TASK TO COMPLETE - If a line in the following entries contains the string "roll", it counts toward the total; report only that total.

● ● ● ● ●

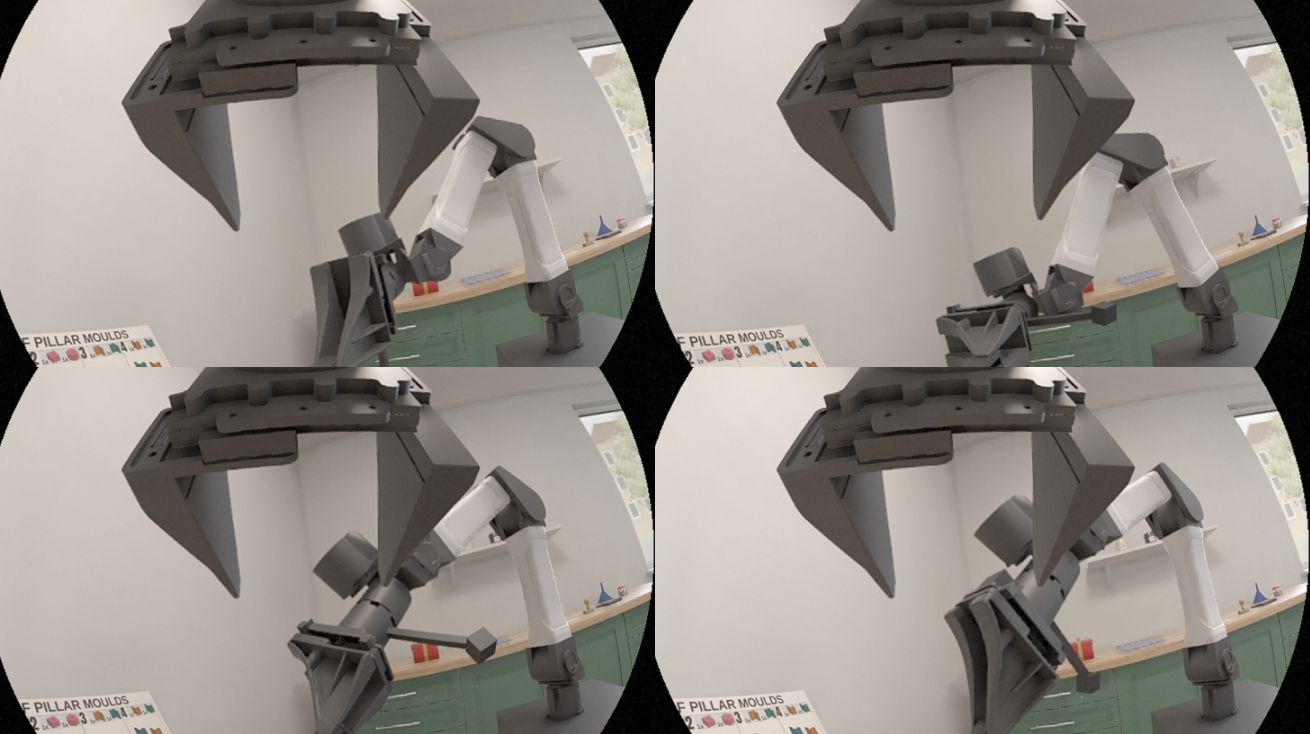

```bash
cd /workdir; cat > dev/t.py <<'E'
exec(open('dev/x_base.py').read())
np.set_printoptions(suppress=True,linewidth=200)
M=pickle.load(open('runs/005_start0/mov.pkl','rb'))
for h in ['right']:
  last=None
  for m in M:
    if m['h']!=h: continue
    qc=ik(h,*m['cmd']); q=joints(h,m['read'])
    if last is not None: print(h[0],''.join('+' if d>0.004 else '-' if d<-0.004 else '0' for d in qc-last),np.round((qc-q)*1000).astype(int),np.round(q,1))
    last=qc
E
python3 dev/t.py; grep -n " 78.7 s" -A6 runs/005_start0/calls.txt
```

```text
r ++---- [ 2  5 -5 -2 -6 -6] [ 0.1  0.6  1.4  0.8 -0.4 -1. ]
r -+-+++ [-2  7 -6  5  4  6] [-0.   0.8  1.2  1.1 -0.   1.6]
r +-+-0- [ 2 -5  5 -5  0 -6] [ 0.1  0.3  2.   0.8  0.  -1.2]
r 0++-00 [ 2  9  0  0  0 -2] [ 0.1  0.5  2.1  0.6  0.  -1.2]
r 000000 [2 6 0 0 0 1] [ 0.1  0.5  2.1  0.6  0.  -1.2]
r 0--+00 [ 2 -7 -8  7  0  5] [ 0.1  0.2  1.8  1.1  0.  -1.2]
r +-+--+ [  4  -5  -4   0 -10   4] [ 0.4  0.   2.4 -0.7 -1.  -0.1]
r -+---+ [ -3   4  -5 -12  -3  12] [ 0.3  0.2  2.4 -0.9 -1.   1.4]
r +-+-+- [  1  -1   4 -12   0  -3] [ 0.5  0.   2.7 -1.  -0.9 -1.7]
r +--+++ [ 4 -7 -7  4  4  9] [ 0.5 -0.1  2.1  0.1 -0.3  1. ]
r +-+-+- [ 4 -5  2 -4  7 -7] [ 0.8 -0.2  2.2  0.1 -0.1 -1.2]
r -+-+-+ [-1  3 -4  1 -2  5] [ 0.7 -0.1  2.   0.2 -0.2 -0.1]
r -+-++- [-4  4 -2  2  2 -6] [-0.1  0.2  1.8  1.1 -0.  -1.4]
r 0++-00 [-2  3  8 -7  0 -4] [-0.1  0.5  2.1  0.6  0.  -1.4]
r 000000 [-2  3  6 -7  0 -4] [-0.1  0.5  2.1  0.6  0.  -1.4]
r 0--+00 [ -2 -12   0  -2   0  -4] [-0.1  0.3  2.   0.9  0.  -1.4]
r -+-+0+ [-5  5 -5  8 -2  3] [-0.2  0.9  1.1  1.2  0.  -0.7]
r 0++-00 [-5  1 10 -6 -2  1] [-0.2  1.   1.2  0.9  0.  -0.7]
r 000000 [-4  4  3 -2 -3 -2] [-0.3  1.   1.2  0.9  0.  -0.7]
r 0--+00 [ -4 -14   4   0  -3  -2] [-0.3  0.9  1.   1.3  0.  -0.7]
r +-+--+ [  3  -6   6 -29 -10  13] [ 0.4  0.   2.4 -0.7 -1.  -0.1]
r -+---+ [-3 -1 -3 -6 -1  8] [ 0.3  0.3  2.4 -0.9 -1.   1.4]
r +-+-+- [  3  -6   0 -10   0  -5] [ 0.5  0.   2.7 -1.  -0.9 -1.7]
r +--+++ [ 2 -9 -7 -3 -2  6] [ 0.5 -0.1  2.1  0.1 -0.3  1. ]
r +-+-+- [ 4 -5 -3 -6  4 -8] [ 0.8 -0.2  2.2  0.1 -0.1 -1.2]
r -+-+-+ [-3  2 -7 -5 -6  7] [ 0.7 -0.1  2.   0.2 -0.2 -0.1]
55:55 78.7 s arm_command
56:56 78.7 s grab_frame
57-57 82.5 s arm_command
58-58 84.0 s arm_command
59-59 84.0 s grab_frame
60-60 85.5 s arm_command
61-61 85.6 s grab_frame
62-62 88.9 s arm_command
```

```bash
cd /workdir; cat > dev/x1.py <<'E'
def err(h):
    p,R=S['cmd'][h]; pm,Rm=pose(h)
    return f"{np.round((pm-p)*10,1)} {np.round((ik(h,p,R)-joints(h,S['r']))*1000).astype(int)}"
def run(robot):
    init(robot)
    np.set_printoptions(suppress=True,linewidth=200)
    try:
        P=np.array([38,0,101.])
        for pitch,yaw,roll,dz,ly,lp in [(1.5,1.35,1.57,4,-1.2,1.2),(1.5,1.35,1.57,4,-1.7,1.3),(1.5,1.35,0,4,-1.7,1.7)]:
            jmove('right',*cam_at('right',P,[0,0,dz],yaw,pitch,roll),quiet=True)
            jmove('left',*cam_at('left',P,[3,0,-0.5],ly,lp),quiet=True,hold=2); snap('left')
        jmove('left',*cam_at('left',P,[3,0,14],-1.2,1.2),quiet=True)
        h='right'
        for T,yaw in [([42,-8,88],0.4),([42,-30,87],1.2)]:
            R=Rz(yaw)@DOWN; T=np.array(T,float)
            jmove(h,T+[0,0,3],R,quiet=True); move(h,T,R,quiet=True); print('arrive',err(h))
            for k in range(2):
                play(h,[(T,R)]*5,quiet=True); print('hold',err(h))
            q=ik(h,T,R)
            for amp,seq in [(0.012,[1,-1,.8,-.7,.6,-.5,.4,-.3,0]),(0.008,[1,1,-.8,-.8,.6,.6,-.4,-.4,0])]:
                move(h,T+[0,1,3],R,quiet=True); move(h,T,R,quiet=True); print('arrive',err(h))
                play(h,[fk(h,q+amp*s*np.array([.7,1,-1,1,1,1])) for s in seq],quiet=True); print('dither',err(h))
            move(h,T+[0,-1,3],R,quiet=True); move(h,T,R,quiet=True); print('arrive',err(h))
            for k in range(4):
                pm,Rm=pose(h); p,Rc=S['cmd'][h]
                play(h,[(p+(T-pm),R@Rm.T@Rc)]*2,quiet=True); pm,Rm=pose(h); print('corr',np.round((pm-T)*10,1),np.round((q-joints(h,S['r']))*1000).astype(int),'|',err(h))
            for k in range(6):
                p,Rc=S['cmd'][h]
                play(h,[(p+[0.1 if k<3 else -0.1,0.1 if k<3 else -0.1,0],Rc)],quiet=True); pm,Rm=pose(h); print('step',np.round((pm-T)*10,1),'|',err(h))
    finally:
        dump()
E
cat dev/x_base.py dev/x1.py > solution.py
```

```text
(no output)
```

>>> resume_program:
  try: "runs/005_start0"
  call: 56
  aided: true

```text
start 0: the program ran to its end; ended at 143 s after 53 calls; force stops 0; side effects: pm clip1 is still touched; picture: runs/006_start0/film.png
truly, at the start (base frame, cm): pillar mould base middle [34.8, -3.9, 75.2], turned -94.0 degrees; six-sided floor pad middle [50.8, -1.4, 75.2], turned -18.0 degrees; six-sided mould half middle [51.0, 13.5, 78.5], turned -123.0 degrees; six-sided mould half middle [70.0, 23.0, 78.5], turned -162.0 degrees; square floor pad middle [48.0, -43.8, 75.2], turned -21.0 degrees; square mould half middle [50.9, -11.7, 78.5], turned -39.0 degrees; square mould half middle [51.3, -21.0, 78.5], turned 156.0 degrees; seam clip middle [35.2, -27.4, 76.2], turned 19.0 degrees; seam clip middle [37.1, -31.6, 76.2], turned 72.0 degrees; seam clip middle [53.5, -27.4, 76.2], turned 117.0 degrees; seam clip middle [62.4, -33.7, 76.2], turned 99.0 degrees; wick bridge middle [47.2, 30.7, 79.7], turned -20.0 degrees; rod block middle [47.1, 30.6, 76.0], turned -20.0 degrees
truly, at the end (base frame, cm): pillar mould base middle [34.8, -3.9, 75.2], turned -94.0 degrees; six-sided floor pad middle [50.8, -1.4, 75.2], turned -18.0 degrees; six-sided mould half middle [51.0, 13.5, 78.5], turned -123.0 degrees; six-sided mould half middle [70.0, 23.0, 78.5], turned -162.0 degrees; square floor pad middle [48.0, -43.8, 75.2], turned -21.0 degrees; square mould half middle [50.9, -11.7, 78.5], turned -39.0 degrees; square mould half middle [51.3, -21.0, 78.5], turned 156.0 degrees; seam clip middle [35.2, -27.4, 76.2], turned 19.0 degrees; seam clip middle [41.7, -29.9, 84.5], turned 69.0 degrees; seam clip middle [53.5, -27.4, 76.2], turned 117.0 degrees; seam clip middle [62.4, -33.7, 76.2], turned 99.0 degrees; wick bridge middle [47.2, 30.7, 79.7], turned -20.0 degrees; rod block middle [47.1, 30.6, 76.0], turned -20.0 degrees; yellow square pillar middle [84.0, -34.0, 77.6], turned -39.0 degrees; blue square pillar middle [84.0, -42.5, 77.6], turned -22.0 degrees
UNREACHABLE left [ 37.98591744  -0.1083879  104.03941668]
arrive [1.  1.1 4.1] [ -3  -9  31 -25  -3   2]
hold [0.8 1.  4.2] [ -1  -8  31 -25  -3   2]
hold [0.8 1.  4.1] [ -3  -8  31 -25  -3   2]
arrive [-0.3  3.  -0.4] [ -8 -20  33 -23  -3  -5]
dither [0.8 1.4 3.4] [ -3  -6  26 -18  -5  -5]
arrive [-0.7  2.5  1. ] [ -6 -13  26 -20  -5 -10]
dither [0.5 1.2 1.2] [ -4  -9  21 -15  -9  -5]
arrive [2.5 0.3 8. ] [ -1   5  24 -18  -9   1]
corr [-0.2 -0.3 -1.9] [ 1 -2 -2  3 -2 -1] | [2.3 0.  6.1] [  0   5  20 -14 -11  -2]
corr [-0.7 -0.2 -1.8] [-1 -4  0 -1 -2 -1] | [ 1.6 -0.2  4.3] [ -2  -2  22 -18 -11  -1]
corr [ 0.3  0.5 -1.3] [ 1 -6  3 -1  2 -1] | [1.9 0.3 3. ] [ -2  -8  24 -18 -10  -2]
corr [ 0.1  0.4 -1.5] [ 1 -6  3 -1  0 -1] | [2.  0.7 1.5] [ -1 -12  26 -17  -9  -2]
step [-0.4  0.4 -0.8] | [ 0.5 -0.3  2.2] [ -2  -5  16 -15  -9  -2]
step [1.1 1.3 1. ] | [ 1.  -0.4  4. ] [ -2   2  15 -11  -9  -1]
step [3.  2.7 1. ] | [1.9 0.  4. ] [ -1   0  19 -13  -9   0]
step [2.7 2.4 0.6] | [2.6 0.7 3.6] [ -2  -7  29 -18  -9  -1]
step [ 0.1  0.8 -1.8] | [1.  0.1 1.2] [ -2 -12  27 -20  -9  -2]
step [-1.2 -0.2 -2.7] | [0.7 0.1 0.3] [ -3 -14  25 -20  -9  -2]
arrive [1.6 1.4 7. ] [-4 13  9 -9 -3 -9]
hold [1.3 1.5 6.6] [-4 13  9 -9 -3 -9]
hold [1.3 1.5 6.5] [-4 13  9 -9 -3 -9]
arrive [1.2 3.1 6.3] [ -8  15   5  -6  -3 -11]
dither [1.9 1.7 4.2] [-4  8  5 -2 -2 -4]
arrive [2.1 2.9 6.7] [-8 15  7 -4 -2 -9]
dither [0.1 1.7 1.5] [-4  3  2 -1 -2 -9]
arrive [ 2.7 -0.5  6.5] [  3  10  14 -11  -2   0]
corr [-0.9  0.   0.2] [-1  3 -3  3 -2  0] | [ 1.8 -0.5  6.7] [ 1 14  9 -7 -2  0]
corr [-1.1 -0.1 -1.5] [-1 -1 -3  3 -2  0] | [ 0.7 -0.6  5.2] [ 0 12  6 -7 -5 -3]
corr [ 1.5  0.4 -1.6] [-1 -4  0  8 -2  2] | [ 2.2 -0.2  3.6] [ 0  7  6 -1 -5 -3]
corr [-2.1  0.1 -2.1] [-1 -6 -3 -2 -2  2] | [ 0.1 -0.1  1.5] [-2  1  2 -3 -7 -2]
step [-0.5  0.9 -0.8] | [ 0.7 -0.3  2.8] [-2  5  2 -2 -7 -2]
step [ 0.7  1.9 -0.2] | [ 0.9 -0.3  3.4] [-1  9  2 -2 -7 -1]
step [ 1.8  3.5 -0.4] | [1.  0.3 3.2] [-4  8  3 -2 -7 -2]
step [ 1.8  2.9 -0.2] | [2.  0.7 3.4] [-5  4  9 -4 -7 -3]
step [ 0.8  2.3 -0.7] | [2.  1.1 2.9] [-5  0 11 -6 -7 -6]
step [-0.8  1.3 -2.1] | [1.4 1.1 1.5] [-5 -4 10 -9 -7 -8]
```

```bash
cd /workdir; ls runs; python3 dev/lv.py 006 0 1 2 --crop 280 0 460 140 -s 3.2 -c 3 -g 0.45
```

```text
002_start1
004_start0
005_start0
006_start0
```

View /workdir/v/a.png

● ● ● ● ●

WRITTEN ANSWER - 2